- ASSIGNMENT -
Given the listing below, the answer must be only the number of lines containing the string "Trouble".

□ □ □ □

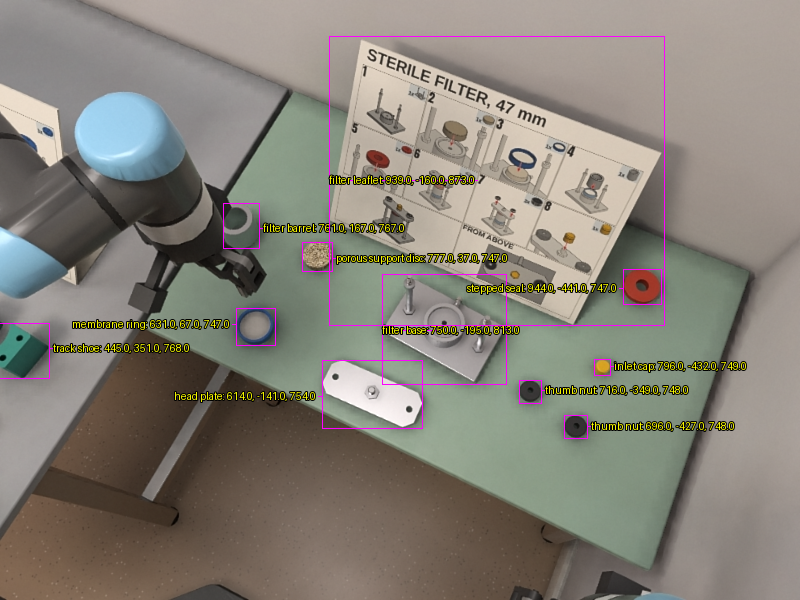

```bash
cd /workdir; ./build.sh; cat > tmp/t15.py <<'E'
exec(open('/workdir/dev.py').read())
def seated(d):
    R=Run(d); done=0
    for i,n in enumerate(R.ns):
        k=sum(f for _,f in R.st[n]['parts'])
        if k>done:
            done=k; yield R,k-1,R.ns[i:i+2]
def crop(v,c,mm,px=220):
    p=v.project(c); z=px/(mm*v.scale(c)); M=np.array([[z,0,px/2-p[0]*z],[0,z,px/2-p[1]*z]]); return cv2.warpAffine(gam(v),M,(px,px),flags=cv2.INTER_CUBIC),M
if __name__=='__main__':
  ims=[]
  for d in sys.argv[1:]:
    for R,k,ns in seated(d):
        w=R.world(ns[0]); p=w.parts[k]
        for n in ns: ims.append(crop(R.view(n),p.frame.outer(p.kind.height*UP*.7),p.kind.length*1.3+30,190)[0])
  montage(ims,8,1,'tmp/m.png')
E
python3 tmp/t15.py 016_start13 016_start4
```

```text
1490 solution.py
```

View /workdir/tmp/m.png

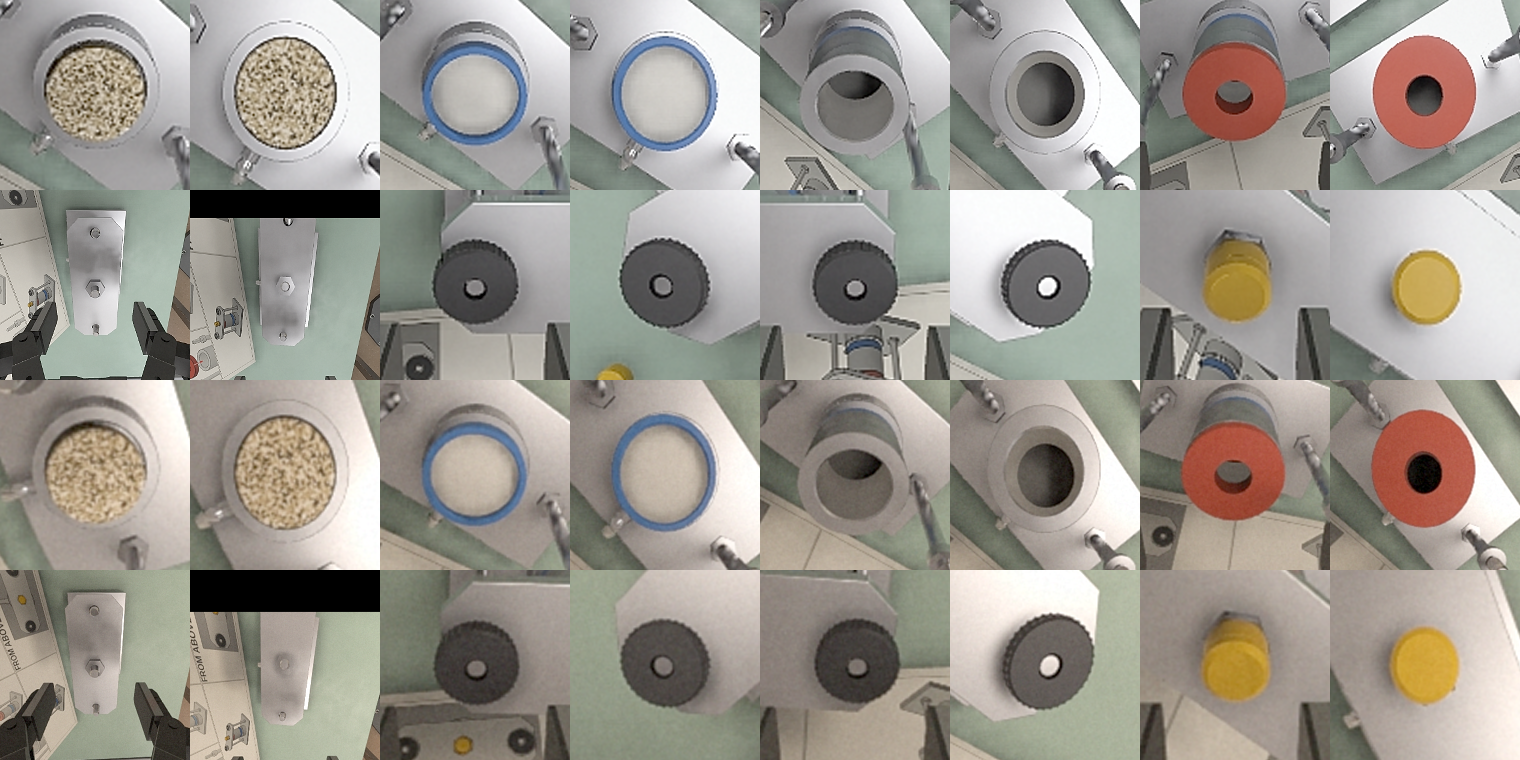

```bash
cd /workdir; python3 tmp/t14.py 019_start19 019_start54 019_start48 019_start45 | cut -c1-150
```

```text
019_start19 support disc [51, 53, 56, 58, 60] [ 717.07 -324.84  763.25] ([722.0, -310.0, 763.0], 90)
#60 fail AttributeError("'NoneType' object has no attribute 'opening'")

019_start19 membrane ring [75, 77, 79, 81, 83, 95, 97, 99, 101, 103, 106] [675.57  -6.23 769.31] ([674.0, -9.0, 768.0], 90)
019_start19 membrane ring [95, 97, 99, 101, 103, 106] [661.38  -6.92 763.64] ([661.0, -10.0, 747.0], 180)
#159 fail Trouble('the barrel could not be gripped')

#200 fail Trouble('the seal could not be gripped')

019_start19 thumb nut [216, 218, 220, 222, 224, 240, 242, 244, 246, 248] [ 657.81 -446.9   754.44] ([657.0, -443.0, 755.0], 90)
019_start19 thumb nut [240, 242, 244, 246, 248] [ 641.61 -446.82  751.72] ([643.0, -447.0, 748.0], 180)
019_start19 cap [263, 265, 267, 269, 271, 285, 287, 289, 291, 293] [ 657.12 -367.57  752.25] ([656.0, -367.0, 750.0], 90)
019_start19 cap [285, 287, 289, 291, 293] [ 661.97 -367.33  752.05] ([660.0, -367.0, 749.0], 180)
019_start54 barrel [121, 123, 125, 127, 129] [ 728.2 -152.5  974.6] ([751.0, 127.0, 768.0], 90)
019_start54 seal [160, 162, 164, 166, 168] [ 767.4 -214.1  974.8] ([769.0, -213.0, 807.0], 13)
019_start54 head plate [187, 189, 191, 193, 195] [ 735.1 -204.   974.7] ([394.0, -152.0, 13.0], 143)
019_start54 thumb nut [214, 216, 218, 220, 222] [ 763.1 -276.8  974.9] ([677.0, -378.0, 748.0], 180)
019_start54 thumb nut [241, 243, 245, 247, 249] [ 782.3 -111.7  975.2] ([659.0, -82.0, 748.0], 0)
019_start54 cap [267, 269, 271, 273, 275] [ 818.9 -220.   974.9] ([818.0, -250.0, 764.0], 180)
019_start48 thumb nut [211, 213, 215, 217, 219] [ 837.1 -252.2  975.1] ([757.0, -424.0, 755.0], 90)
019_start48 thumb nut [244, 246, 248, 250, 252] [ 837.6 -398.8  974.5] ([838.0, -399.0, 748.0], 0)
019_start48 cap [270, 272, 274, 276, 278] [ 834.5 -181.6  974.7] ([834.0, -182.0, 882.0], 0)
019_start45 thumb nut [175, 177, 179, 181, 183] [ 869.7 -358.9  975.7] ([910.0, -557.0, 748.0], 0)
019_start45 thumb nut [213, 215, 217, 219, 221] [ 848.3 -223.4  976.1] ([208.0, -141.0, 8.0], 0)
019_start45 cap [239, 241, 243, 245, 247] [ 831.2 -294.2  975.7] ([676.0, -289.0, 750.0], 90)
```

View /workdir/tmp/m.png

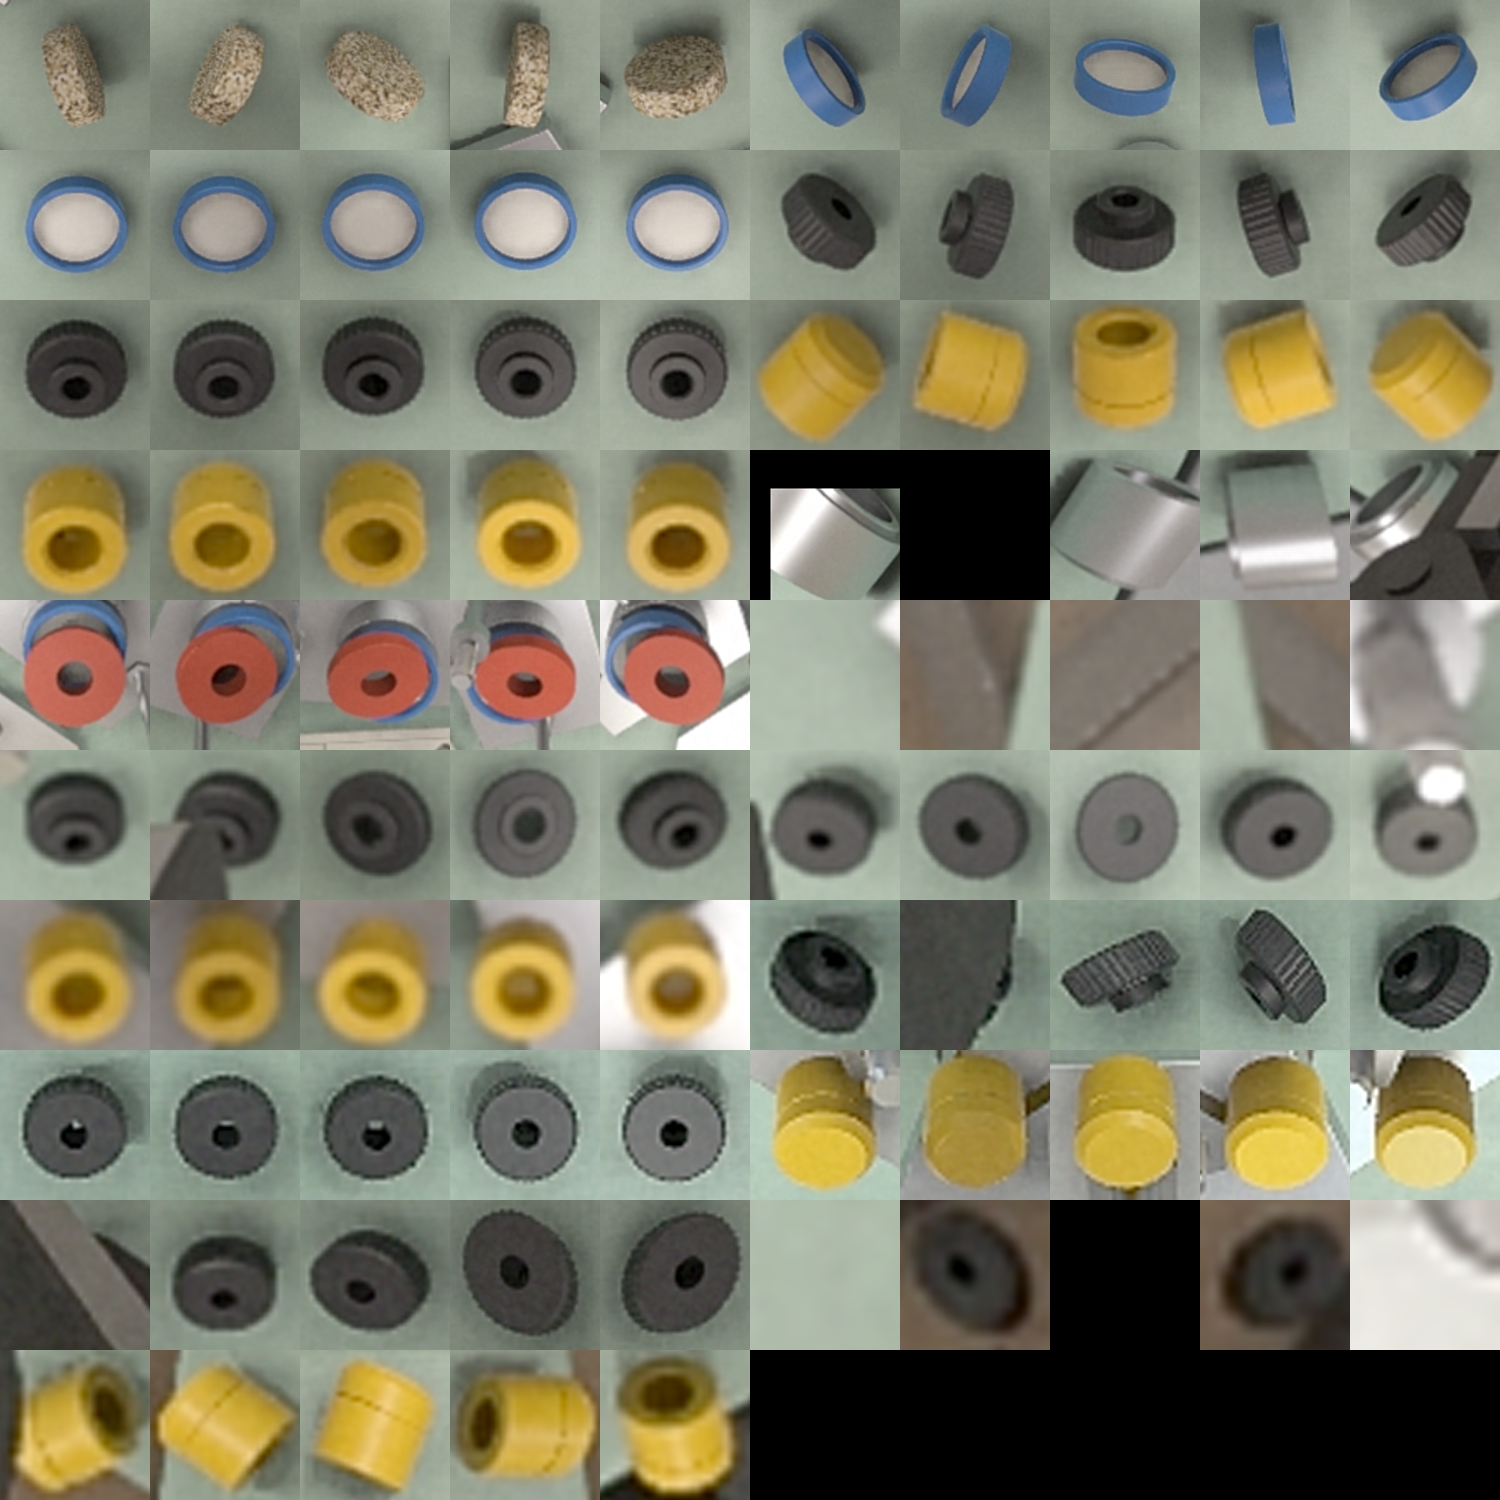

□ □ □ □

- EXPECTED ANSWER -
2